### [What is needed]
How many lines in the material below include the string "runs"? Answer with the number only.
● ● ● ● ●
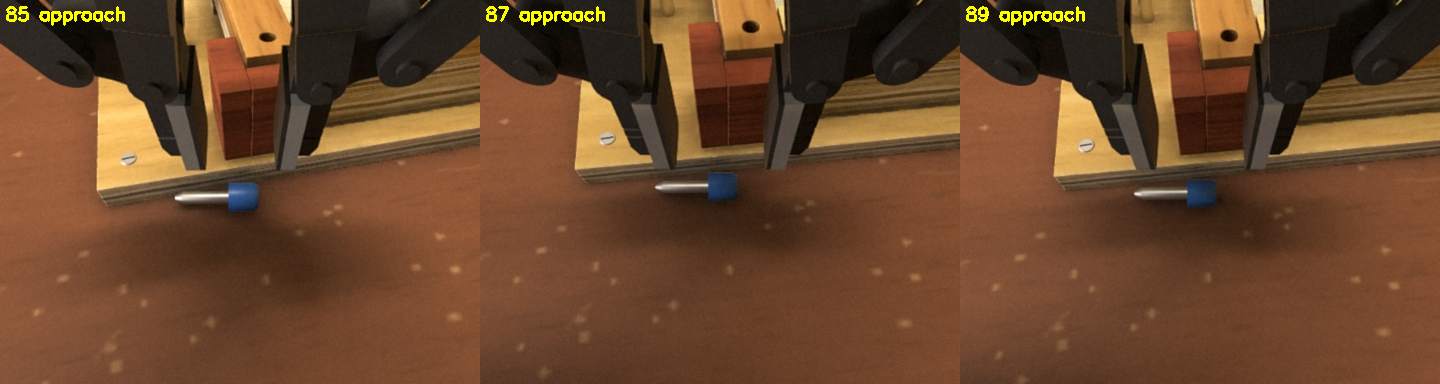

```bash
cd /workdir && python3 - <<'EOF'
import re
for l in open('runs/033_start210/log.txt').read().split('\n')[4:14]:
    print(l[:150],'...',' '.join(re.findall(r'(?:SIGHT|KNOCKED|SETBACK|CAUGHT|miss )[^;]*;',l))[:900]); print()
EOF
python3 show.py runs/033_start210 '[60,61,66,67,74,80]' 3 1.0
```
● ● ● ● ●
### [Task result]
2